Efficient strategies for genome scanning using maximum-likelihood affected-sib-pair analysis.

Detection of linkage with a systematic genome scan in nuclear families including an affected sibling pair is an important initial step on the path to cloning susceptibility genes for complex genetic disorders, and it is desirable to optimize the efficiency of such studies. The aim is to maximize power while simultaneously minimizing the total number of genotypings and probability of type I error. One approach to increase efficiency, which has been investigated by other workers, is grid tightening: a sample is initially typed using a coarse grid of markers, and promising results are followed up by use of a finer grid. Another approach, not previously considered in detail in the context of an affected-sib-pair genome scan for linkage, is sample splitting: a portion of the sample is typed in the screening stage, and promising results are followed up in the whole sample.

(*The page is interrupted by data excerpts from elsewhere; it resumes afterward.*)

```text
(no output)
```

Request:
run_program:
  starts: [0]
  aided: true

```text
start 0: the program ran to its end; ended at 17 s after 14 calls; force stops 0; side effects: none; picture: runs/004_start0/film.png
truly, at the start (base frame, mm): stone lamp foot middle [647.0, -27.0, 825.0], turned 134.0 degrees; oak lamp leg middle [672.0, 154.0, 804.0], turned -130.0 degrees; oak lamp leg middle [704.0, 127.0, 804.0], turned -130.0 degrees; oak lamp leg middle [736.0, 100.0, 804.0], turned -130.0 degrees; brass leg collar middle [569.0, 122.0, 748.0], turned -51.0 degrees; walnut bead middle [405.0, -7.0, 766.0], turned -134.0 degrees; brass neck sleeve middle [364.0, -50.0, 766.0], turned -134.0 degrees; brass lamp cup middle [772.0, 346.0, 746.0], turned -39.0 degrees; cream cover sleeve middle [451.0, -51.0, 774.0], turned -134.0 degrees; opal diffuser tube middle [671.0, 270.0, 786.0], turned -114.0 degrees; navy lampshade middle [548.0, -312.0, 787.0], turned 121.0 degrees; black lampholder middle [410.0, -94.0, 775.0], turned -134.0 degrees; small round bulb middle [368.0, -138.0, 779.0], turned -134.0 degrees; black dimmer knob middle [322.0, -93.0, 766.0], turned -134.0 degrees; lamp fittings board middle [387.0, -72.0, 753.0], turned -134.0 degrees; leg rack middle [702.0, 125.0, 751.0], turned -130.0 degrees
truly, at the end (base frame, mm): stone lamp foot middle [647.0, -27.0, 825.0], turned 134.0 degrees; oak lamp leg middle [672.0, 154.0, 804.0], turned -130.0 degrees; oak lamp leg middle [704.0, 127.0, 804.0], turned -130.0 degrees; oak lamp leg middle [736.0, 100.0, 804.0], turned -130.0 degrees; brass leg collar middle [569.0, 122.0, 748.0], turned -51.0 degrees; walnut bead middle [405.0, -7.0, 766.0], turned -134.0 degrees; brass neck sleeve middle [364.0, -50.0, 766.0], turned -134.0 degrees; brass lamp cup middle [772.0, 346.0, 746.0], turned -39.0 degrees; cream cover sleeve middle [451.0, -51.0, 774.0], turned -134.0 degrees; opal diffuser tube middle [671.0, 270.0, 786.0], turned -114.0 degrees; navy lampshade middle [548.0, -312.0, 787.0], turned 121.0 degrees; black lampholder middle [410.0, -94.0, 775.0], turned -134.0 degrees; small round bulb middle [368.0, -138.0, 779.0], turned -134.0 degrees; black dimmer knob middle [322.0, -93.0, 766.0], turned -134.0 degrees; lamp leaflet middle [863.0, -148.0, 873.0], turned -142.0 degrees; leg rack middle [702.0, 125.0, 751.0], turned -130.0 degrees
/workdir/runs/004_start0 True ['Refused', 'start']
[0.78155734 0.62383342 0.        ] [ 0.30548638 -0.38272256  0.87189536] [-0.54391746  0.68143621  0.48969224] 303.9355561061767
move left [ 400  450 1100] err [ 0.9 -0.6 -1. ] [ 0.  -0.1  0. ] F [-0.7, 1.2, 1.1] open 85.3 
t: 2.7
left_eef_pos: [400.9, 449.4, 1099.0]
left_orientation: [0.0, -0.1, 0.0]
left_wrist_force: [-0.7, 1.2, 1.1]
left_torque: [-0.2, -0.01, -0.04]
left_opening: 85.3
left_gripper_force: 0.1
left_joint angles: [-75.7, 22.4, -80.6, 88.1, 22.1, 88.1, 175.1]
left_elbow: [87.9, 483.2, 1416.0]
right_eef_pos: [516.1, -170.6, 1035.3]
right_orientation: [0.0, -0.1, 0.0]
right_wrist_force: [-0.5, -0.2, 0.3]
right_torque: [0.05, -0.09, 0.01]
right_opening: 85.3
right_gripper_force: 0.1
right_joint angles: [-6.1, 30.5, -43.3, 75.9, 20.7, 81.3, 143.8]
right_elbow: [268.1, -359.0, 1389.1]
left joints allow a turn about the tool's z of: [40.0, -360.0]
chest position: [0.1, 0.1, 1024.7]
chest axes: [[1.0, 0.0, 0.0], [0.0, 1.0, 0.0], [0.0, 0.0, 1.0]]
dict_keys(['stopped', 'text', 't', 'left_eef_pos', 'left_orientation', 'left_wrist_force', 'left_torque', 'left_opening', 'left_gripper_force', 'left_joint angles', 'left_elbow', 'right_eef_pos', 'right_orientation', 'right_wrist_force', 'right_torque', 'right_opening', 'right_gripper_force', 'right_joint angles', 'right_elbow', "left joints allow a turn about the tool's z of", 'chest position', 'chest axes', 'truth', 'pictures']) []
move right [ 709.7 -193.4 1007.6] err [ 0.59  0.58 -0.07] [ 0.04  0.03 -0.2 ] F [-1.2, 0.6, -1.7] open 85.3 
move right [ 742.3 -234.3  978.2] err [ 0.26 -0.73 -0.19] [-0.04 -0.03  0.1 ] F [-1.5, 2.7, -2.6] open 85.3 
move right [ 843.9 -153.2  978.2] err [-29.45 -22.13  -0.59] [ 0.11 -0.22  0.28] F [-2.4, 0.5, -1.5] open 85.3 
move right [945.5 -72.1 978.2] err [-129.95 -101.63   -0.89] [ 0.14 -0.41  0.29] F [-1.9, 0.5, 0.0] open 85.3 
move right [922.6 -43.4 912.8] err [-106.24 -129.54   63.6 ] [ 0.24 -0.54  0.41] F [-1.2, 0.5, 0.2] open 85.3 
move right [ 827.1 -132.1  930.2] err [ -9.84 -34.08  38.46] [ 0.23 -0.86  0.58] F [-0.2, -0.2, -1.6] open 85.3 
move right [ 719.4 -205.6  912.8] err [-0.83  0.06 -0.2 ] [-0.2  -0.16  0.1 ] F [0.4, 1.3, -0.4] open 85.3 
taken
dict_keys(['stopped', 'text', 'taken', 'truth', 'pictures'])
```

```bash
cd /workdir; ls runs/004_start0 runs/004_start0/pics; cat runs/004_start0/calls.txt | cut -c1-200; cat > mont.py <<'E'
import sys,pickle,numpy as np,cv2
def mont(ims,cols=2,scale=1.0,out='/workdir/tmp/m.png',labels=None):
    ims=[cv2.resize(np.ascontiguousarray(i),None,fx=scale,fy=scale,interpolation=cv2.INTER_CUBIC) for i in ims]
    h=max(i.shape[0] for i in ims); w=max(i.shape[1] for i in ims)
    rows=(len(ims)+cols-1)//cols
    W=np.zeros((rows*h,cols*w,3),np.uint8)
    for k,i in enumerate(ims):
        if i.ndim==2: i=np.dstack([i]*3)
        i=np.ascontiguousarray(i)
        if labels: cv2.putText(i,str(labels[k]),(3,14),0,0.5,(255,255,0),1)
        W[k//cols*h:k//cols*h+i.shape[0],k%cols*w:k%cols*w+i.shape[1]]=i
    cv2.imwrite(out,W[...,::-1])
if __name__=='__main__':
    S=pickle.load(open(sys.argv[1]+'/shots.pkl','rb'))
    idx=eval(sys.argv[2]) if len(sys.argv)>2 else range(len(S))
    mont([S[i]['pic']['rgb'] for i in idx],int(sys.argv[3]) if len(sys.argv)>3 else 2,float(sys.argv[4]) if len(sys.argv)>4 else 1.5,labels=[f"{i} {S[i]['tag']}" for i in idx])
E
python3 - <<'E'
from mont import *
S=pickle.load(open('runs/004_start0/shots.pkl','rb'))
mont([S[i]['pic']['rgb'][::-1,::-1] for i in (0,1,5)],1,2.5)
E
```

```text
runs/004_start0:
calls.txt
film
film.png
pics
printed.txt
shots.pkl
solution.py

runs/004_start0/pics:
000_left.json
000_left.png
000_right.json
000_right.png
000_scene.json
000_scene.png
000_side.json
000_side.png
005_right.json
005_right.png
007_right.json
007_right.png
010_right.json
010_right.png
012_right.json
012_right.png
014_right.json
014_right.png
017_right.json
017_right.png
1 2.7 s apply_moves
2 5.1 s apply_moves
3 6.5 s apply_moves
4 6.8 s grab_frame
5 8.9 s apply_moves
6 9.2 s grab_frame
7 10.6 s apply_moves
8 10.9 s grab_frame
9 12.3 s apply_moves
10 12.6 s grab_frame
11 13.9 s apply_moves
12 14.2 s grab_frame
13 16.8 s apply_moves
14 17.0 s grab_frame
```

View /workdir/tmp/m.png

In the current study, we have used computer simulation to investigate the relative efficiency of two-stage strategies involving combinations of both grid tightening and sample splitting and found that the optimal strategy incorporates both approaches. In general, typing half the sample of affected pairs with a coarse grid of markers in the screening stage is an efficient strategy under a variety of conditions. If Hardy-Weinberg equilibrium holds, it is most efficient not to type parents in the screening stage. If Hardy-Weinberg equilibrium does not hold (e.g., because of stratification) failure to type parents in the first stage increases the amount of genotyping required, although the overall probability of type I error is not greatly increased, provided the parents are used in the final analysis.